Often when I go to yoga class on a Sunday morning I run into a particular guy in the street. He’s one of those local characters, a bit larger than life. He hangs around by the bus stop or the coffee shop and shouts out to people as they pass. He’s really friendly, with his calls of greeting and his huge smile. Way, way too friendly for England, that’s for sure. We’re characteristically a bit head down, avoiding eye contact. And is he just friendly or is it more than that? Is he homeless? Maybe he’s on drugs? He looks pretty harmless…
But you know how yoga gets to you and opens you up? And that happy feeling after class when the world seems an easier place to inhabit? So despite years of conditioning and those English shyness genes, I often stop and talk to this guy now. He grins at me every time he sees me. He can’t believe I walk a couple of miles across town at silly o-clock on a Sunday morning to go to yoga class. So we pass the time of day, clown around a bit, and then go our separate ways.
And then today I had a thought. While I’m busy judging him as the neighbourhood strange guy and wondering what his story is, it suddenly occurred to me that in his eyes it could well be me who’s the weirdo!

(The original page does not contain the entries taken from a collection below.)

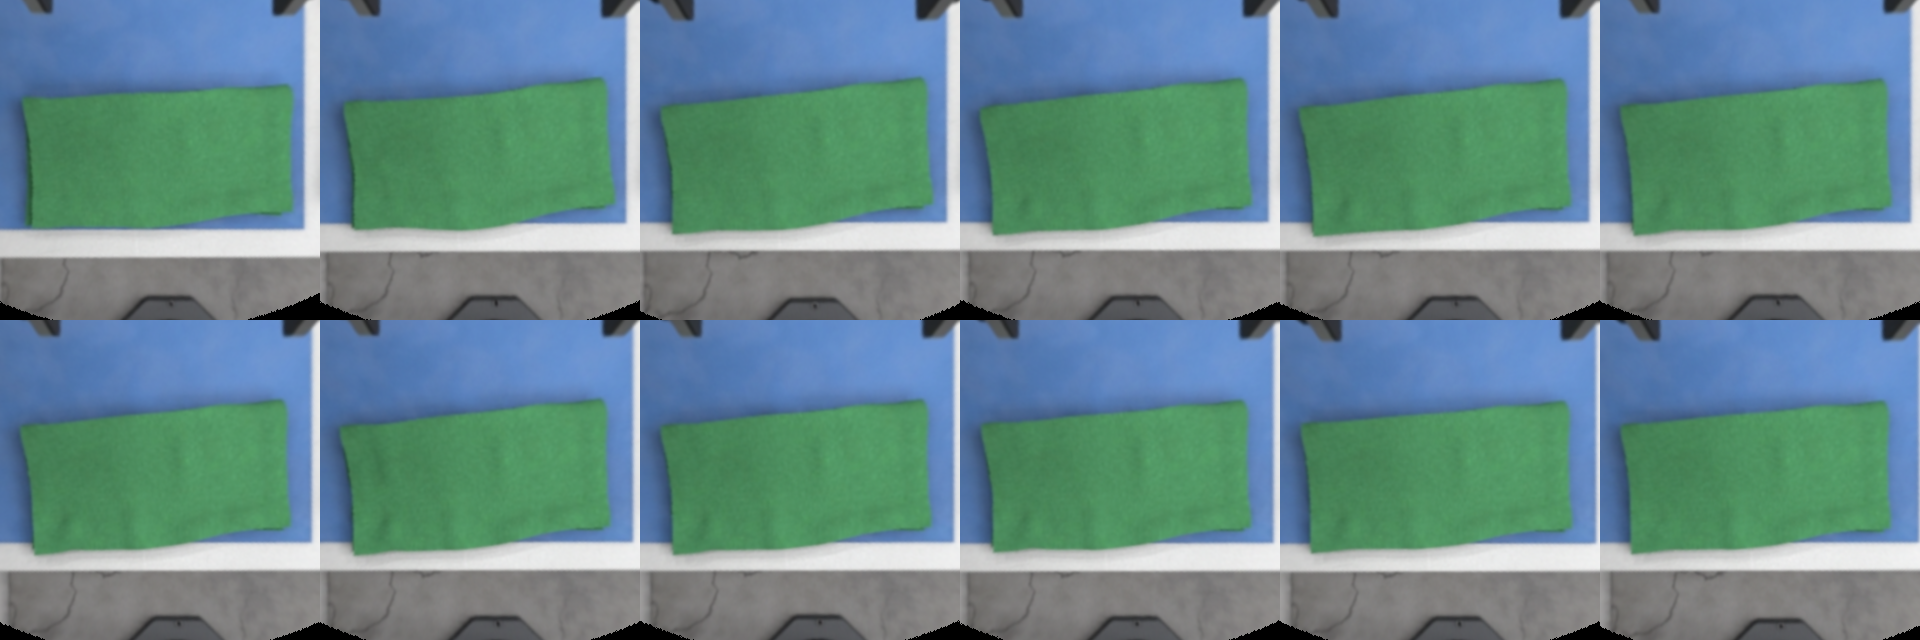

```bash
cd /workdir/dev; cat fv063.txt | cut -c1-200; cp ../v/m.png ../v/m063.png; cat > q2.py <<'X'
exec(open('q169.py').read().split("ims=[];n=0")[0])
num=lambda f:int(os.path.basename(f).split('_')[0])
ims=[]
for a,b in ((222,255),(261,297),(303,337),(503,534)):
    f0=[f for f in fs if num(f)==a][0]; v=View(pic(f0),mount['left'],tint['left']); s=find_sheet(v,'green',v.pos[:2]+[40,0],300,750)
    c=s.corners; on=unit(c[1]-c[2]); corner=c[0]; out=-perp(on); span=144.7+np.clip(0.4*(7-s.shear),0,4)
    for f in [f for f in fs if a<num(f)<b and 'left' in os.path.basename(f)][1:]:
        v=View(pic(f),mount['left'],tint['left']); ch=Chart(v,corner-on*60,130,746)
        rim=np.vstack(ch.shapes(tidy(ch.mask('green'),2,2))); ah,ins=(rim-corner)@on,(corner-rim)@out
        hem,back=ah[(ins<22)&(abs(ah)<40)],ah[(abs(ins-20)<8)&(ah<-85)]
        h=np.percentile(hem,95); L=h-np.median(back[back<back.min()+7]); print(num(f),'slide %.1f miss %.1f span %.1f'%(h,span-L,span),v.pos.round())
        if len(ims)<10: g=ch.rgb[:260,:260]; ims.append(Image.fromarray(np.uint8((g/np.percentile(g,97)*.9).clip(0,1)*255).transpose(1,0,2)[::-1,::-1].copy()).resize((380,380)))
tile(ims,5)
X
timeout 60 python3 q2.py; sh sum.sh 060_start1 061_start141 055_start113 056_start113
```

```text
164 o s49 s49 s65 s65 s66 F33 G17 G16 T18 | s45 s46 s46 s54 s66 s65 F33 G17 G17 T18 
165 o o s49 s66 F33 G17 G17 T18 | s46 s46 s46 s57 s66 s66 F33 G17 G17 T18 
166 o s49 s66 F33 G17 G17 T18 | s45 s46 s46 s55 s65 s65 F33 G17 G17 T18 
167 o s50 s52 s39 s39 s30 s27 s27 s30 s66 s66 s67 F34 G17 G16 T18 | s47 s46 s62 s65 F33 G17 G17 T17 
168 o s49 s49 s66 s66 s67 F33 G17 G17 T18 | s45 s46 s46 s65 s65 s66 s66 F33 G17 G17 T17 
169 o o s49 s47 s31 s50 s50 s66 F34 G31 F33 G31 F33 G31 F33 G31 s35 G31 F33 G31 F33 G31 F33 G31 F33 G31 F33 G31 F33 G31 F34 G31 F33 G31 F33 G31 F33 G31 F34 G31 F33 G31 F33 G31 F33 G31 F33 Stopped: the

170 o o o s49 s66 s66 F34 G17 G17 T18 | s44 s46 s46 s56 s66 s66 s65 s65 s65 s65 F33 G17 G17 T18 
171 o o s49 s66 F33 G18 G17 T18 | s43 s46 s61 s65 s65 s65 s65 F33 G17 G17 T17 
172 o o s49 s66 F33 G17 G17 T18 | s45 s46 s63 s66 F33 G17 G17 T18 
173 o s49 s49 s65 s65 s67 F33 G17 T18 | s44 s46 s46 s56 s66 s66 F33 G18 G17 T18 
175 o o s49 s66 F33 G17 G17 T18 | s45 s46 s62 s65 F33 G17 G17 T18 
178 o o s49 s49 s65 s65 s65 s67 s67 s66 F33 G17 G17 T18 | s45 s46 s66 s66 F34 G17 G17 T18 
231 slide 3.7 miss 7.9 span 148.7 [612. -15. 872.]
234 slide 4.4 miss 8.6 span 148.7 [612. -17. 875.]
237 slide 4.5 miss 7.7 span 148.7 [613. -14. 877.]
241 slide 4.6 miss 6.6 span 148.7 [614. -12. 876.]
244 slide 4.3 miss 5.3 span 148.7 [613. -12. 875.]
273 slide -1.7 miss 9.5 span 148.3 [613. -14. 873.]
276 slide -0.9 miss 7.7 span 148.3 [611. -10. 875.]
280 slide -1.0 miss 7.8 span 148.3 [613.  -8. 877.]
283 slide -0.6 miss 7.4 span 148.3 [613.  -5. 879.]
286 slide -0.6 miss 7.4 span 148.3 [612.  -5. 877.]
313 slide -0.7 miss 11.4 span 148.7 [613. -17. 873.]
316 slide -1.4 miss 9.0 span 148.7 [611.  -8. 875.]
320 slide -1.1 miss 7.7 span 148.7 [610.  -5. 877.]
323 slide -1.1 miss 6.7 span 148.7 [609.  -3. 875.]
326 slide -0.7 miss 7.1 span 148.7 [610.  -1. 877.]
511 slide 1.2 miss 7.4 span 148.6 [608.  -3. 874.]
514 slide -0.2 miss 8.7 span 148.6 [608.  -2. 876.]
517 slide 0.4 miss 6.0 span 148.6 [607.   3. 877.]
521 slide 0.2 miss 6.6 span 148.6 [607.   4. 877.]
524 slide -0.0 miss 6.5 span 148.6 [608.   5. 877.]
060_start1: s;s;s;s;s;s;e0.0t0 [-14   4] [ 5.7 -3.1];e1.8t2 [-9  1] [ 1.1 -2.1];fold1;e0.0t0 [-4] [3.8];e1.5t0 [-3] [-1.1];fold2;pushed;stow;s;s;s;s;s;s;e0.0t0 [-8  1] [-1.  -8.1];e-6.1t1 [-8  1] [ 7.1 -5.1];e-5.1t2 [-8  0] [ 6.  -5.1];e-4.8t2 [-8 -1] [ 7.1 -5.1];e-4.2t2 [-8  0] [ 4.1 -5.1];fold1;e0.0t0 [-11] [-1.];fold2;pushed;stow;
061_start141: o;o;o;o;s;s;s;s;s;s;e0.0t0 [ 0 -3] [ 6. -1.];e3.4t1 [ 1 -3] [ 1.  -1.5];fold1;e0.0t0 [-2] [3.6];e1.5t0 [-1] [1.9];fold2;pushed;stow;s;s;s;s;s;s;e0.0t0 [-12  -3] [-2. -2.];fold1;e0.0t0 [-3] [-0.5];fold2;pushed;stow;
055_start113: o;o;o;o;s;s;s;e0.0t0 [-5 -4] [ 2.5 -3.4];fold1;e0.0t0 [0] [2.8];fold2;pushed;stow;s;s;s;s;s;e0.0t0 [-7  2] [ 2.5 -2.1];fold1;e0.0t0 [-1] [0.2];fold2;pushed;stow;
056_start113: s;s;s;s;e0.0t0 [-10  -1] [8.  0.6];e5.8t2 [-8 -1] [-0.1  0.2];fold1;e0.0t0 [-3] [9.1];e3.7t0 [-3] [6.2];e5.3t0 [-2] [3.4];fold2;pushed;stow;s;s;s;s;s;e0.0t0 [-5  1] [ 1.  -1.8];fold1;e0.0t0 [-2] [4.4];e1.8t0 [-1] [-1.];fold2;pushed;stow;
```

I’m the girl who hangs around his neighbourhood at strange times in early morning and late evening, I wear clothes that maybe aren’t appropriate for my age (tight yoga leggings — strangely coupled with a formal overcoat and regular shoes if I’m halfway between work and yoga outfits), sometimes I smell really, really bad and am all sweaty, and I’m usually muttering to myself in Sanskrit as I walk along drinking herbal tea from a flask or stuffing a protein bar into my face with indecent haste.
Is this normal behaviour? It seems perfectly reasonable to me now….
But just maybe I’m the weirdo in his neighbourhood!